Вопросы, похожие на эти, в 1934 году задавал и сам отвечал на них Саймон Кузнец, американский экономист, впервые представивший доклад об измерениях ВВП в Конгрессе США. Кузнец уже в первой версии работы пишет абсолютно ясно: ВВП не призван напрямую измерять благосостояние, он не указывает на произведенное богатство как страны, так и отдельных лиц. Это лишь еще один инструмент, используемый экономистами.
Идея посчитать произведенное национальной экономикой совокупное благо приходила в голову экономистам с конца XVII века. Но тогда еще не было ни оценки, ни общей системы сбора статистической информации. В США и Великобритании к идее систематического сбора информации о произведенных товарах и услугах правительства стали благосклонно относиться лишь в XIX веке, и к 20-м годам ХХ века усилиями Джона Мейнарда Кейнса власти Великобритании и США обратили внимание на работы Кузнеца и его коллеги, в 1938 году уехавшего в Австралию, Колина Кларка.
Кларк в 1931 году в британском Кембридже начал работу по созданию так называемой системы национальных счетов, призванных измерить совокупный спрос в экономике. В работах Кейнса совокупный спрос имел важное значение, и ВВП, или совокупный национальный доход Кларка, сейчас известный как ВНП, был хорошим инструментом для изменения предложения. Но в реальности и ВВП, и ВНП и в Европе, и в США начали рассчитывать на регулярной основе лишь после Второй мировой войны.
Отличие между этими показателями очень простое: ВВП — это добавленная стоимость, произведенная внутри страны как ее гражданами, так и негражданами. Главное — это где находится производство добавленной стоимости. ВНП, валовый национальный продукт, — это добавленная стоимость, произведенная гражданами страны, где бы они ни жили, внутри страны или за ее пределами. Для подавляющего большинства стран ВВП и ВНП отличаются не сильно.

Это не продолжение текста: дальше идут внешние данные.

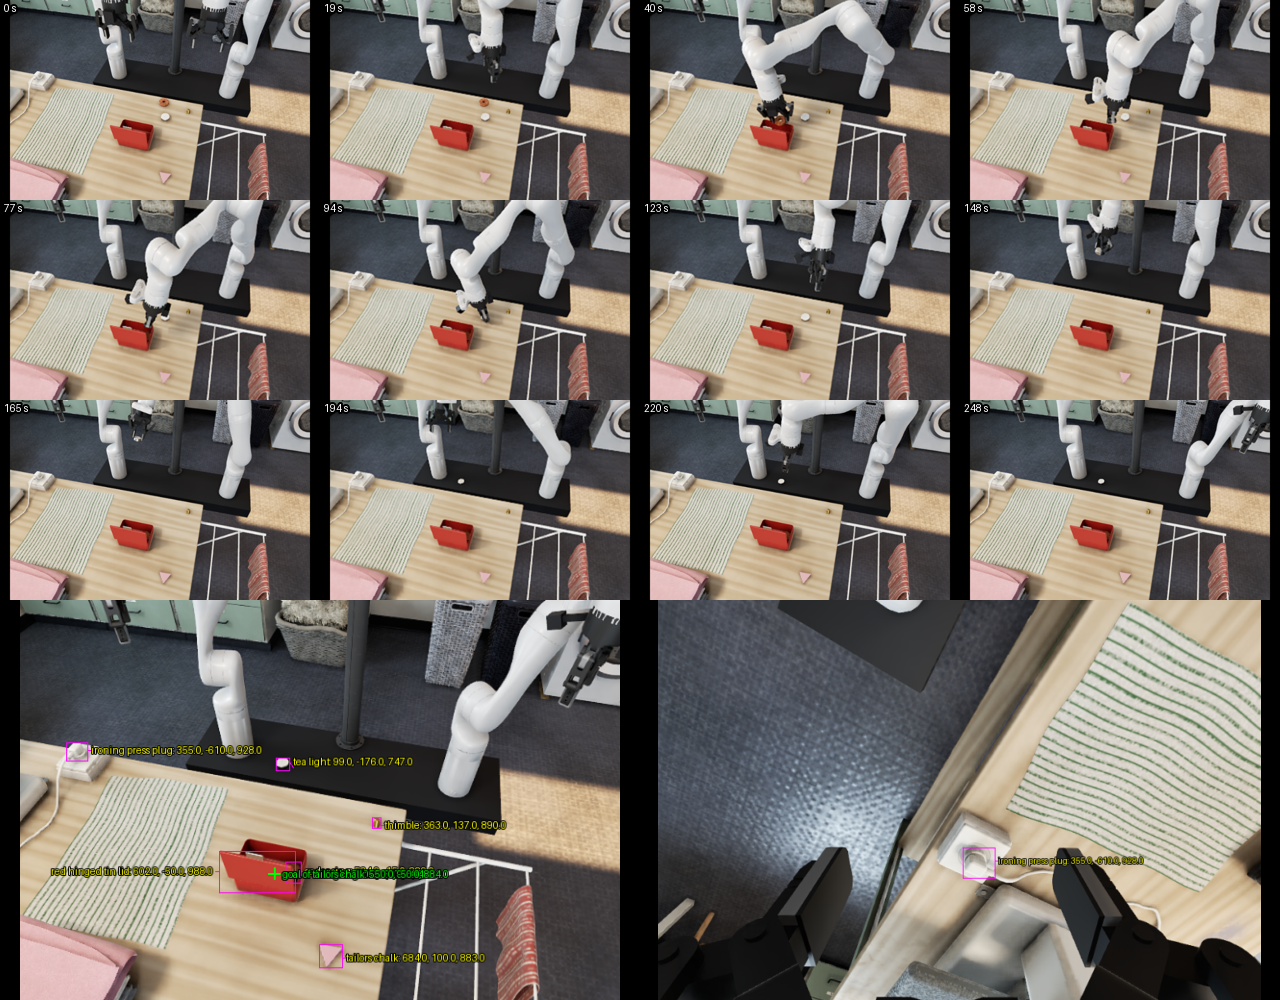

Объективное изменение ВВП от года к году указывает на процессы в экономике, которые мы считаем экономическим ростом. Если кто-то создает новое рабочее место, которое занимает, например, прежде безработный сотрудник, который производит новую продукцию или услугу — а их в свою очередь кто-то купил или купит, — ВВП вырастет.
Если сотрудник работает лучше, производит больше товаров и услуг, которые пользуются спросом, то это и является ростом ВВП. У ВВП есть важное свойство: он измеряет не только произведенную добавленную стоимость, но и национальный доход. Деньги, заработанные при производстве товаров и услуг, не исчезают, а достаются собственникам или сотрудникам предприятия. Часть их также уходит государству в виде налогов, которое выплачивает их, например, в виде социальных пособий. С другой стороны, концепция ВВП, естественно, несовершенна. Одна из классических проблем — это так называемые нерыночные услуги.
Если я сдаю вам свою квартиру, а вы мне — вашу, то речь идет о продаже услуг, которые записываются, считаются и пополняют ВВП. Если же вы живете в своей квартире, а я в своей, услуги не продаются и не покупаются и поэтому не входят в ВВП. Это техническая проблема, которую можно решить и которую многие страны успешно решают, добавляя в ВВП оценку стоимости услуг недвижимости, которые оказывают собственники жилья самим себе.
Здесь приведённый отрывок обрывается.